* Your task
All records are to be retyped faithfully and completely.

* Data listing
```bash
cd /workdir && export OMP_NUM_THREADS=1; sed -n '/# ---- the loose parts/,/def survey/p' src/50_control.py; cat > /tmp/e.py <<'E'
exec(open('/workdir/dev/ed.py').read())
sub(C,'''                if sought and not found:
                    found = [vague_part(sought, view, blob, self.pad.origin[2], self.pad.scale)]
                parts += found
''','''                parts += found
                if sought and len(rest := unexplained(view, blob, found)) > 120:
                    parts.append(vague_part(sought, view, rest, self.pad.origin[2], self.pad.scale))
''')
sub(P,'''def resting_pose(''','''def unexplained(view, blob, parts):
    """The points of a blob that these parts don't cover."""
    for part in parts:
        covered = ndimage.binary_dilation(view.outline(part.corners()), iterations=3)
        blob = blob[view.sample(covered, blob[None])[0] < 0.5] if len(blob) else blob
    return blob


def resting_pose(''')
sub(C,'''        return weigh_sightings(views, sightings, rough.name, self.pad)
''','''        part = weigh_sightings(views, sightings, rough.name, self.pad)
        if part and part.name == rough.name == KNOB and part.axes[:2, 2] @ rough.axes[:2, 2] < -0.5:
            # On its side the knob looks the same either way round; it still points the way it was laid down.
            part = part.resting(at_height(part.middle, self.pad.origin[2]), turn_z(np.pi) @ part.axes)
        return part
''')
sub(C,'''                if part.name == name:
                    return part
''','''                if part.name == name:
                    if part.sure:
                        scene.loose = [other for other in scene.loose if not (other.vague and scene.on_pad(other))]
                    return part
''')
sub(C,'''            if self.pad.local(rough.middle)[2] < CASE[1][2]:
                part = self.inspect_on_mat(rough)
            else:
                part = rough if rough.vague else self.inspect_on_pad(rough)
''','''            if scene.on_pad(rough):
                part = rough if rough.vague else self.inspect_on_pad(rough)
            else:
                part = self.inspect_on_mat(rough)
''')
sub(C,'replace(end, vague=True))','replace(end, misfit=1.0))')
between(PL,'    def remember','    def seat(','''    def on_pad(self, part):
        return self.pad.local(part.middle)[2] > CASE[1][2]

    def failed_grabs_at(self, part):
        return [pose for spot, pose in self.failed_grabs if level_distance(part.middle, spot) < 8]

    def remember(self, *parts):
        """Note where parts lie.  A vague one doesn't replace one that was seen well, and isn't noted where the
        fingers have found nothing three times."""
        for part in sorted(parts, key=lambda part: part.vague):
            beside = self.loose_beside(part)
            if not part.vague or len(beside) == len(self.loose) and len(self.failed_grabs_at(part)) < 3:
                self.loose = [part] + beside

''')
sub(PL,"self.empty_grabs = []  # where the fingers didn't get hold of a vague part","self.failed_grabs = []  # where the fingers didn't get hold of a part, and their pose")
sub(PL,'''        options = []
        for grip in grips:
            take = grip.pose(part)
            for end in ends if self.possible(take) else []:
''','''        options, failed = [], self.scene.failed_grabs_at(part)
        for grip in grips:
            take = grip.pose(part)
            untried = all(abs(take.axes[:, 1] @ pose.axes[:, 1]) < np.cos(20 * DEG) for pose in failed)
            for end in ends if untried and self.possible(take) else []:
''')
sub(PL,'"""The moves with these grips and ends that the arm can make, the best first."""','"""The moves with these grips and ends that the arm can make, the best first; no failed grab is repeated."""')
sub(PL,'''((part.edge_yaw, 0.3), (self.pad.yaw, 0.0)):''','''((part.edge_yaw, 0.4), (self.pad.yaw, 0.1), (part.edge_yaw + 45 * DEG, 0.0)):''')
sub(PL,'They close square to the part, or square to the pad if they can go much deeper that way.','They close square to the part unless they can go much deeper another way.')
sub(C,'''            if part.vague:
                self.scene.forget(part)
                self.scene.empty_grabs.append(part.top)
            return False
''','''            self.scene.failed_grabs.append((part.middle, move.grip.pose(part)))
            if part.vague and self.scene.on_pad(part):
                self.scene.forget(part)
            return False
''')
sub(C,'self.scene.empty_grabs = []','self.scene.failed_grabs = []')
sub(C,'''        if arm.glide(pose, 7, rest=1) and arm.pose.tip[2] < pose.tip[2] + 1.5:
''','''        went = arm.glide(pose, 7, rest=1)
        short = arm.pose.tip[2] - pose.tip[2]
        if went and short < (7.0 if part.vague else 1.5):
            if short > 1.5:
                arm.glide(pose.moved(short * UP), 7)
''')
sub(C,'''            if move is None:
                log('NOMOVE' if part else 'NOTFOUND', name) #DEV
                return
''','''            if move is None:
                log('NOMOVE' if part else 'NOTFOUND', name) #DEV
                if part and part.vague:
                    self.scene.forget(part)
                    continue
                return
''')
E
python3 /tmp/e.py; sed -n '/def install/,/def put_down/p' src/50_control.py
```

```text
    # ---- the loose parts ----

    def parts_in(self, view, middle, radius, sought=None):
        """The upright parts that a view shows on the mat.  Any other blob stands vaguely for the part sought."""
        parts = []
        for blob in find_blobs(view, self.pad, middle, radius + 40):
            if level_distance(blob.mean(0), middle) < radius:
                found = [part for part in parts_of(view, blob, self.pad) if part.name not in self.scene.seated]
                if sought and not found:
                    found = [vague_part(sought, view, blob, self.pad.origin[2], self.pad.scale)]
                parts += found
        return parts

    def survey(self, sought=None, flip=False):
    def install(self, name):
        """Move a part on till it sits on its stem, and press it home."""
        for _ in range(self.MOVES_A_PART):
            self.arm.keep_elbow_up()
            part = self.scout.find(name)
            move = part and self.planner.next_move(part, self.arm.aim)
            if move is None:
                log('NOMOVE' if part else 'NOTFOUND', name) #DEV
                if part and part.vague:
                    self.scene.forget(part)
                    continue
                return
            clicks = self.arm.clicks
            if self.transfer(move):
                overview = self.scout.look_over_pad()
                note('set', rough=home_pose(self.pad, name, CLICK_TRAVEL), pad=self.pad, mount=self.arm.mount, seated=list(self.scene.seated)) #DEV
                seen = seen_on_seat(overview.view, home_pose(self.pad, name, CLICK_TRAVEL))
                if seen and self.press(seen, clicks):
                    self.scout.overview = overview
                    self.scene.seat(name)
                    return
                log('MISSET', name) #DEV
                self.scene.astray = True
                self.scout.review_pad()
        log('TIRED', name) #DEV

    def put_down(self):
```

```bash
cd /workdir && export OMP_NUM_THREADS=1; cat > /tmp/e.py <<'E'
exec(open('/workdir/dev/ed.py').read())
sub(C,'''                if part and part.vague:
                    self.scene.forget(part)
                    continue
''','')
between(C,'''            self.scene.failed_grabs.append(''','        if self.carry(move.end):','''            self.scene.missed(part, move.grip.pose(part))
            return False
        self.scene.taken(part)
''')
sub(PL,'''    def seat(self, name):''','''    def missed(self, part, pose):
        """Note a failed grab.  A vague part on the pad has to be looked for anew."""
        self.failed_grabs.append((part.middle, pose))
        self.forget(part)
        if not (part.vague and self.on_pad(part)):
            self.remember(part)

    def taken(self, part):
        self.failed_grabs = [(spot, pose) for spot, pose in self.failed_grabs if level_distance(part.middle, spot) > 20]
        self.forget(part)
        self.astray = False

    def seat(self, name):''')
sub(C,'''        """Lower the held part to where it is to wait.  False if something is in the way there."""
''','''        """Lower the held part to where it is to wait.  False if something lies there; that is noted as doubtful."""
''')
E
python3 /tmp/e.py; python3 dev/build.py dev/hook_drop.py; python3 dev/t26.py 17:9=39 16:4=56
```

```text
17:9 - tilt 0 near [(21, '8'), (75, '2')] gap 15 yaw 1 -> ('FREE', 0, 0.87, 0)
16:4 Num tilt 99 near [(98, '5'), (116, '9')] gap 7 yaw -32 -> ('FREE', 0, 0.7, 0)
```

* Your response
```bash
cd /workdir && export OMP_NUM_THREADS=1; sed -n '/# ---- the loose parts/,/def survey/p' src/50_control.py; cat > /tmp/e.py <<'E'
exec(open('/workdir/dev/ed.py').read())
sub(C,'''                if sought and not found:
                    found = [vague_part(sought, view, blob, self.pad.origin[2], self.pad.scale)]
                parts += found
''','''                parts += found
                if sought and len(rest := unexplained(view, blob, found)) > 120:
                    parts.append(vague_part(sought, view, rest, self.pad.origin[2], self.pad.scale))
''')
sub(P,'''def resting_pose(''','''def unexplained(view, blob, parts):
    """The points of a blob that these parts don't cover."""
    for part in parts:
        covered = ndimage.binary_dilation(view.outline(part.corners()), iterations=3)
        blob = blob[view.sample(covered, blob[None])[0] < 0.5] if len(blob) else blob
    return blob


def resting_pose(''')
sub(C,'''        return weigh_sightings(views, sightings, rough.name, self.pad)
''','''        part = weigh_sightings(views, sightings, rough.name, self.pad)
        if part and part.name == rough.name == KNOB and part.axes[:2, 2] @ rough.axes[:2, 2] < -0.5:
            # On its side the knob looks the same either way round; it still points the way it was laid down.
            part = part.resting(at_height(part.middle, self.pad.origin[2]), turn_z(np.pi) @ part.axes)
        return part
''')
sub(C,'''                if part.name == name:
                    return part
''','''                if part.name == name:
                    if part.sure:
                        scene.loose = [other for other in scene.loose if not (other.vague and scene.on_pad(other))]
                    return part
''')
sub(C,'''            if self.pad.local(rough.middle)[2] < CASE[1][2]:
                part = self.inspect_on_mat(rough)
            else:
                part = rough if rough.vague else self.inspect_on_pad(rough)
''','''            if scene.on_pad(rough):
                part = rough if rough.vague else self.inspect_on_pad(rough)
            else:
                part = self.inspect_on_mat(rough)
''')
sub(C,'replace(end, vague=True))','replace(end, misfit=1.0))')
between(PL,'    def remember','    def seat(','''    def on_pad(self, part):
        return self.pad.local(part.middle)[2] > CASE[1][2]

    def failed_grabs_at(self, part):
        return [pose for spot, pose in self.failed_grabs if level_distance(part.middle, spot) < 8]

    def remember(self, *parts):
        """Note where parts lie.  A vague one doesn't replace one that was seen well, and isn't noted where the
        fingers have found nothing three times."""
        for part in sorted(parts, key=lambda part: part.vague):
            beside = self.loose_beside(part)
            if not part.vague or len(beside) == len(self.loose) and len(self.failed_grabs_at(part)) < 3:
                self.loose = [part] + beside

''')
sub(PL,"self.empty_grabs = []  # where the fingers didn't get hold of a vague part","self.failed_grabs = []  # where the fingers didn't get hold of a part, and their pose")
sub(PL,'''        options = []
        for grip in grips:
            take = grip.pose(part)
            for end in ends if self.possible(take) else []:
''','''        options, failed = [], self.scene.failed_grabs_at(part)
        for grip in grips:
            take = grip.pose(part)
            untried = all(abs(take.axes[:, 1] @ pose.axes[:, 1]) < np.cos(20 * DEG) for pose in failed)
            for end in ends if untried and self.possible(take) else []:
''')
sub(PL,'"""The moves with these grips and ends that the arm can make, the best first."""','"""The moves with these grips and ends that the arm can make, the best first; no failed grab is repeated."""')
sub(PL,'''((part.edge_yaw, 0.3), (self.pad.yaw, 0.0)):''','''((part.edge_yaw, 0.4), (self.pad.yaw, 0.1), (part.edge_yaw + 45 * DEG, 0.0)):''')
sub(PL,'They close square to the part, or square to the pad if they can go much deeper that way.','They close square to the part unless they can go much deeper another way.')
sub(C,'''            if part.vague:
                self.scene.forget(part)
                self.scene.empty_grabs.append(part.top)
            return False
''','''            self.scene.failed_grabs.append((part.middle, move.grip.pose(part)))
            if part.vague and self.scene.on_pad(part):
                self.scene.forget(part)
            return False
''')
sub(C,'self.scene.empty_grabs = []','self.scene.failed_grabs = []')
sub(C,'''        if arm.glide(pose, 7, rest=1) and arm.pose.tip[2] < pose.tip[2] + 1.5:
''','''        went = arm.glide(pose, 7, rest=1)
        short = arm.pose.tip[2] - pose.tip[2]
        if went and short < (7.0 if part.vague else 1.5):
            if short > 1.5:
                arm.glide(pose.moved(short * UP), 7)
''')
sub(C,'''            if move is None:
                log('NOMOVE' if part else 'NOTFOUND', name) #DEV
                return
''','''            if move is None:
                log('NOMOVE' if part else 'NOTFOUND', name) #DEV
                if part and part.vague:
                    self.scene.forget(part)
                    continue
                return
''')
E
python3 /tmp/e.py; sed -n '/def install/,/def put_down/p' src/50_control.py
```

```text
    # ---- the loose parts ----

    def parts_in(self, view, middle, radius, sought=None):
        """The upright parts that a view shows on the mat.  Any other blob stands vaguely for the part sought."""
        parts = []
        for blob in find_blobs(view, self.pad, middle, radius + 40):
            if level_distance(blob.mean(0), middle) < radius:
                found = [part for part in parts_of(view, blob, self.pad) if part.name not in self.scene.seated]
                if sought and not found:
                    found = [vague_part(sought, view, blob, self.pad.origin[2], self.pad.scale)]
                parts += found
        return parts

    def survey(self, sought=None, flip=False):
    def install(self, name):
        """Move a part on till it sits on its stem, and press it home."""
        for _ in range(self.MOVES_A_PART):
            self.arm.keep_elbow_up()
            part = self.scout.find(name)
            move = part and self.planner.next_move(part, self.arm.aim)
            if move is None:
                log('NOMOVE' if part else 'NOTFOUND', name) #DEV
                if part and part.vague:
                    self.scene.forget(part)
                    continue
                return
            clicks = self.arm.clicks
            if self.transfer(move):
                overview = self.scout.look_over_pad()
                note('set', rough=home_pose(self.pad, name, CLICK_TRAVEL), pad=self.pad, mount=self.arm.mount, seated=list(self.scene.seated)) #DEV
                seen = seen_on_seat(overview.view, home_pose(self.pad, name, CLICK_TRAVEL))
                if seen and self.press(seen, clicks):
                    self.scout.overview = overview
                    self.scene.seat(name)
                    return
                log('MISSET', name) #DEV
                self.scene.astray = True
                self.scout.review_pad()
        log('TIRED', name) #DEV

    def put_down(self):
```

```bash
cd /workdir && export OMP_NUM_THREADS=1; cat > /tmp/e.py <<'E'
exec(open('/workdir/dev/ed.py').read())
sub(C,'''                if part and part.vague:
                    self.scene.forget(part)
                    continue
''','')
between(C,'''            self.scene.failed_grabs.append(''','        if self.carry(move.end):','''            self.scene.missed(part, move.grip.pose(part))
            return False
        self.scene.taken(part)
''')
sub(PL,'''    def seat(self, name):''','''    def missed(self, part, pose):
        """Note a failed grab.  A vague part on the pad has to be looked for anew."""
        self.failed_grabs.append((part.middle, pose))
        self.forget(part)
        if not (part.vague and self.on_pad(part)):
            self.remember(part)

    def taken(self, part):
        self.failed_grabs = [(spot, pose) for spot, pose in self.failed_grabs if level_distance(part.middle, spot) > 20]
        self.forget(part)
        self.astray = False

    def seat(self, name):''')
sub(C,'''        """Lower the held part to where it is to wait.  False if something is in the way there."""
''','''        """Lower the held part to where it is to wait.  False if something lies there; that is noted as doubtful."""
''')
E
python3 /tmp/e.py; python3 dev/build.py dev/hook_drop.py; python3 dev/t26.py 17:9=39 16:4=56
```

```text
17:9 - tilt 0 near [(21, '8'), (75, '2')] gap 15 yaw 1 -> ('FREE', 0, 0.87, 0)
16:4 Num tilt 99 near [(98, '5'), (116, '9')] gap 7 yaw -32 -> ('FREE', 0, 0.7, 0)
```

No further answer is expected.